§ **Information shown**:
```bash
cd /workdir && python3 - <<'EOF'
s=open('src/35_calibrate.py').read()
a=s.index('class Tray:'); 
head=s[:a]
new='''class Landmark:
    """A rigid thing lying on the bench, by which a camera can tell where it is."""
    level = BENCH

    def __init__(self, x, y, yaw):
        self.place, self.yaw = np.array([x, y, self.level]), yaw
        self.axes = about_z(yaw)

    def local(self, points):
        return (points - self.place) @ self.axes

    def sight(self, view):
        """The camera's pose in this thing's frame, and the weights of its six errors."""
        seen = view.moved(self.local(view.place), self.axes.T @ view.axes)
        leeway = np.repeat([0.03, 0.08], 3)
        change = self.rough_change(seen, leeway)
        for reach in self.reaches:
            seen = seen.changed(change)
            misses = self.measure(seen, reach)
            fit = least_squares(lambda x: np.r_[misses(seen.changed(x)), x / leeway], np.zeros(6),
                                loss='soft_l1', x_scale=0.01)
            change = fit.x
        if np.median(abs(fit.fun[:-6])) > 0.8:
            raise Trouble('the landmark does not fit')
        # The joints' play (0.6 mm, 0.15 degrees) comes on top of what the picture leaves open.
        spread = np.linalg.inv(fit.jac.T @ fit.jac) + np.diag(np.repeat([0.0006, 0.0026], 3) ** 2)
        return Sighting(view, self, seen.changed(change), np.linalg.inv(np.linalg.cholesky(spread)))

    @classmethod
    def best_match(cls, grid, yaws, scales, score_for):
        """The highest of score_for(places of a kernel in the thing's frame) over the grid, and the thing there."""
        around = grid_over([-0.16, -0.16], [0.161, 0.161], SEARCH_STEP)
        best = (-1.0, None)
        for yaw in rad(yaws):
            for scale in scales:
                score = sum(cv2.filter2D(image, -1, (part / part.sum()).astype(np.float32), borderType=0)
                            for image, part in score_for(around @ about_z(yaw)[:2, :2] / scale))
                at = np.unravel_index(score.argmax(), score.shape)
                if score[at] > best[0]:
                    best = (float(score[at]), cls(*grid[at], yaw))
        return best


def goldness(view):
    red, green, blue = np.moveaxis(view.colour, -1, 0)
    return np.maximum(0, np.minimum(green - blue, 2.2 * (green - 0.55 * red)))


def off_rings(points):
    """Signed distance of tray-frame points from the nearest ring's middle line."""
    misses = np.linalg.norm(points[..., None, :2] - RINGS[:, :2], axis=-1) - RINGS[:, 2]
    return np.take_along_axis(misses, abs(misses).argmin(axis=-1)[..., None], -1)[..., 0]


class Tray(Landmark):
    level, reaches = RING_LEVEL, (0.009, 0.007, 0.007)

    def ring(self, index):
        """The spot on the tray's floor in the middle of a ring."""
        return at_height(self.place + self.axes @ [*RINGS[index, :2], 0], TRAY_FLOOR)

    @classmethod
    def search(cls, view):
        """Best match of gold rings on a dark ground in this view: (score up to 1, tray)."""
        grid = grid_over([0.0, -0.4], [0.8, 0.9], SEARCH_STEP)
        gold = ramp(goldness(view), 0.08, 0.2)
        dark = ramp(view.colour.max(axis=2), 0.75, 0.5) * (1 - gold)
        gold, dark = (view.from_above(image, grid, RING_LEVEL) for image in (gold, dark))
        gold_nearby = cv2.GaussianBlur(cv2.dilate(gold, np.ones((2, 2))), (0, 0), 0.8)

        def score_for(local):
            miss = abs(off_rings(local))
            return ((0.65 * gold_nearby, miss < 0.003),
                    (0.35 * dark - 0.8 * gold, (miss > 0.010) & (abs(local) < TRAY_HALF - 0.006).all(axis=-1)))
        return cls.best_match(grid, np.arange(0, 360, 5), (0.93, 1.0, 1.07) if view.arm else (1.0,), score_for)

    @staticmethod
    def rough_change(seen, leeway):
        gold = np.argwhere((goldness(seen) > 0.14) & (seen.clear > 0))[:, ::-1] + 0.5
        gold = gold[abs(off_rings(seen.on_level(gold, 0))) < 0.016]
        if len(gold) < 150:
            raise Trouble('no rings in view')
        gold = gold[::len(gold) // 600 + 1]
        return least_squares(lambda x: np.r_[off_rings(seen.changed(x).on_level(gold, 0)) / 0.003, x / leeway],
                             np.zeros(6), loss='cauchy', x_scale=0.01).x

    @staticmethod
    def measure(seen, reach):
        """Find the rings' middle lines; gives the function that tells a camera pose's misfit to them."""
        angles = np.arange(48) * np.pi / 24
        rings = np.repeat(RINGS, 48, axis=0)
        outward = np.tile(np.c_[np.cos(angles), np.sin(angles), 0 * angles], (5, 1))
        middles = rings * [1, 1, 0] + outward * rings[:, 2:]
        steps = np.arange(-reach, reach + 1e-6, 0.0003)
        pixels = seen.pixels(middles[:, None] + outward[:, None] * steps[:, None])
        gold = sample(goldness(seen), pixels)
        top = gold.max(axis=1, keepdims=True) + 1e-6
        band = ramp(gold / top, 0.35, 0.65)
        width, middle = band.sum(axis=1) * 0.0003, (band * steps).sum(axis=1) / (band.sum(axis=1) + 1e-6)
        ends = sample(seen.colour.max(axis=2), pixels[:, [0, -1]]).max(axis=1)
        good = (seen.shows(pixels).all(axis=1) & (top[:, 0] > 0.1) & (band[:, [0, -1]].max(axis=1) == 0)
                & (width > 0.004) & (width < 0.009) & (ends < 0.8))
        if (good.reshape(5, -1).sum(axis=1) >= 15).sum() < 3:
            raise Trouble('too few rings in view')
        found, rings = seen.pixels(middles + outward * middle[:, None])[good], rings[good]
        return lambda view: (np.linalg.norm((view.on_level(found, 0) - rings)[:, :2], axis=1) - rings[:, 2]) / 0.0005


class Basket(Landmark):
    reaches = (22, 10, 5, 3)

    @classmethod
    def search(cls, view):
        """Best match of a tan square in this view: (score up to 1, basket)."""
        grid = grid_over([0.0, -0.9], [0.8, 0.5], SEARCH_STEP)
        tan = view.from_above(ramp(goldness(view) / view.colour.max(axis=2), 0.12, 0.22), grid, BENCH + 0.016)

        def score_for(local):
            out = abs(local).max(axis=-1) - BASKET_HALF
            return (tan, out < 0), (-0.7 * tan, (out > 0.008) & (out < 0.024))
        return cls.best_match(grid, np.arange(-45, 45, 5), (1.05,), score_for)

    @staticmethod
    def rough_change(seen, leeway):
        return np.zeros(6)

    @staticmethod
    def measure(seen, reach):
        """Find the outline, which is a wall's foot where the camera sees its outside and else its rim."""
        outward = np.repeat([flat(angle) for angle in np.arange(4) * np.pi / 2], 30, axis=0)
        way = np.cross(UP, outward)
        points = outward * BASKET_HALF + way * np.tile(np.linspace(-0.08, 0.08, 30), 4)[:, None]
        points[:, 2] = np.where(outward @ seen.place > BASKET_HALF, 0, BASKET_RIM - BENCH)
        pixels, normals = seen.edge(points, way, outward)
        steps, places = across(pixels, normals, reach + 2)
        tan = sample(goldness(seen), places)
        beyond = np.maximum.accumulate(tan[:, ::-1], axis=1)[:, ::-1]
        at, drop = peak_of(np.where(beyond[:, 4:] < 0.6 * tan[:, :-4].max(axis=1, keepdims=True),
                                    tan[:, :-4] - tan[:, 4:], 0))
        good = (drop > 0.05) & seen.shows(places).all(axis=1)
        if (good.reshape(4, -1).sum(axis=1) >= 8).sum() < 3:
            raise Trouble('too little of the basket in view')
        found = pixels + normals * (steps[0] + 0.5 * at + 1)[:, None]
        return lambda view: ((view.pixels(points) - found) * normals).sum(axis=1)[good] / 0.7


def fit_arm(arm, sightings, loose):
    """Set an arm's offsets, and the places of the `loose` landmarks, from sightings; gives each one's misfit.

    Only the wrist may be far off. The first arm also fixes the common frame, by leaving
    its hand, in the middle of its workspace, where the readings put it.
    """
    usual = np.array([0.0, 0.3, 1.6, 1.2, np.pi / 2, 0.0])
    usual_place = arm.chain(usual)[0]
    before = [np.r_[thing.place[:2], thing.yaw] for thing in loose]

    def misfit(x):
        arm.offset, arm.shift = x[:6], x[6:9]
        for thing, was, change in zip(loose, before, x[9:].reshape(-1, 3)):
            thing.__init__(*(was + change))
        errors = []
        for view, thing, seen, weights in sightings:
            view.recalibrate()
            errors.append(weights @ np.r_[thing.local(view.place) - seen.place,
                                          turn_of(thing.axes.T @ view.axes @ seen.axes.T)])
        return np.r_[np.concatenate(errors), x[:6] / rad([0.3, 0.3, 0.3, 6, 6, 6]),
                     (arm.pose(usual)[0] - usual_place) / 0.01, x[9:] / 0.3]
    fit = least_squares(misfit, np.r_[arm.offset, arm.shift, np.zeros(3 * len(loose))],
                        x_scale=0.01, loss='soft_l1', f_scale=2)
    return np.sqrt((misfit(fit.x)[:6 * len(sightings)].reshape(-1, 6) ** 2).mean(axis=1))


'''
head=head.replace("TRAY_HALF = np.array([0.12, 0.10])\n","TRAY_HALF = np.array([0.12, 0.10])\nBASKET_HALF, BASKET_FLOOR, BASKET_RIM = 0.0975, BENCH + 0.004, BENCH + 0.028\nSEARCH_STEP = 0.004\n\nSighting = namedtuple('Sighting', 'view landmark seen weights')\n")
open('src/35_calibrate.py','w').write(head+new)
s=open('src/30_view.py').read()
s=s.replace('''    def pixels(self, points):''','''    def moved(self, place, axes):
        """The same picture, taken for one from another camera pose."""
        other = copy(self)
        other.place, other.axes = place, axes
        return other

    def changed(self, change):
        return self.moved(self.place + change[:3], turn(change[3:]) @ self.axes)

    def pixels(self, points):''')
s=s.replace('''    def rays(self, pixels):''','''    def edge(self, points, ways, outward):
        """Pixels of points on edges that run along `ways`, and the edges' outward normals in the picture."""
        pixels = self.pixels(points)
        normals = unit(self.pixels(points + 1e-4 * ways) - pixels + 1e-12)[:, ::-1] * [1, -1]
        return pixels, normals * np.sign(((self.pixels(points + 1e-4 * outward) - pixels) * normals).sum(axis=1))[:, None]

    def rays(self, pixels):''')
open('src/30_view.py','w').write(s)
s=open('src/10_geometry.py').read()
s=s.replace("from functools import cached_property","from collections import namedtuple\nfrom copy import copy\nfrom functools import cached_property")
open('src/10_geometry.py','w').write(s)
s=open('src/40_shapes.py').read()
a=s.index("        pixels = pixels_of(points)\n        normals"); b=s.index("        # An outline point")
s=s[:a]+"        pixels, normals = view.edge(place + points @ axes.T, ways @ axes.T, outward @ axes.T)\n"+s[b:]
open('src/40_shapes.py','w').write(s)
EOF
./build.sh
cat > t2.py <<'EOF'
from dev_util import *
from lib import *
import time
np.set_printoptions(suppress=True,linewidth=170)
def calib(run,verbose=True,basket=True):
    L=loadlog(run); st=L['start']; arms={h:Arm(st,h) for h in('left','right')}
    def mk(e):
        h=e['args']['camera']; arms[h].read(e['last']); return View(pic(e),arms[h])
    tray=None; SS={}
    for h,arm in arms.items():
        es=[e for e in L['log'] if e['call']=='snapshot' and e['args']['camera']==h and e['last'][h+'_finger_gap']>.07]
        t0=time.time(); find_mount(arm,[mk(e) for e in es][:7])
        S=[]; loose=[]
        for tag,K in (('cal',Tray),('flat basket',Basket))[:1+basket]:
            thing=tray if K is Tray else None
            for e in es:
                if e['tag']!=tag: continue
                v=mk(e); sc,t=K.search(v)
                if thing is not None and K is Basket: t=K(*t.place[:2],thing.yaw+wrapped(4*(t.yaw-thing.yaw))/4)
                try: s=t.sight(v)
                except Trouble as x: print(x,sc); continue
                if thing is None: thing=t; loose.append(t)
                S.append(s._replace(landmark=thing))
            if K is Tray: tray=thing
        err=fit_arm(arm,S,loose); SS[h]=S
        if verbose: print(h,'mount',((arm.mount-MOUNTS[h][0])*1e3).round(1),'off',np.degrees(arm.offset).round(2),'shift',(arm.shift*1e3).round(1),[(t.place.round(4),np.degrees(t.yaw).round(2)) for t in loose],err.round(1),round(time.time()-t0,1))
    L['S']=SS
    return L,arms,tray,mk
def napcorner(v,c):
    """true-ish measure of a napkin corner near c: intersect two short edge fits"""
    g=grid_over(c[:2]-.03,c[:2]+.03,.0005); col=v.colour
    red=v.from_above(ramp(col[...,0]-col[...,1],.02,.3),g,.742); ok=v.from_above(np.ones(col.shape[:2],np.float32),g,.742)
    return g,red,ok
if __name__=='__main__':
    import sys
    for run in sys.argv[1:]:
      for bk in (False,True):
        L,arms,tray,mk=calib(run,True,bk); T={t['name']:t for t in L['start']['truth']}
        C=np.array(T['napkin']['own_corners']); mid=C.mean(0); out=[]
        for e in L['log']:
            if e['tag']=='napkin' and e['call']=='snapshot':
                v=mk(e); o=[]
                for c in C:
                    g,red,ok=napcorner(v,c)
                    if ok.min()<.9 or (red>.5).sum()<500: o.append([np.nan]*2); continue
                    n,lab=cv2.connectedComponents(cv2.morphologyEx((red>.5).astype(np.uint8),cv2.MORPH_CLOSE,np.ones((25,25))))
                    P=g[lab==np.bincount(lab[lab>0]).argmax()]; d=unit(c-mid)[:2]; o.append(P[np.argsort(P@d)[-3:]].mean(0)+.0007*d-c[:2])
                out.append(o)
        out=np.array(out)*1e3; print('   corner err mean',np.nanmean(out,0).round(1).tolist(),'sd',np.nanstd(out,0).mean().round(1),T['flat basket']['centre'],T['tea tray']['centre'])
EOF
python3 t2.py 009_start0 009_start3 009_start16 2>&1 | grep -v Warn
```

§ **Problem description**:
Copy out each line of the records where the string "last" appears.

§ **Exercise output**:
        h=e['args']['camera']; arms[h].read(e['last']); return View(pic(e),arms[h])
        es=[e for e in L['log'] if e['call']=='snapshot' and e['args']['camera']==h and e['last'][h+'_finger_gap']>.07]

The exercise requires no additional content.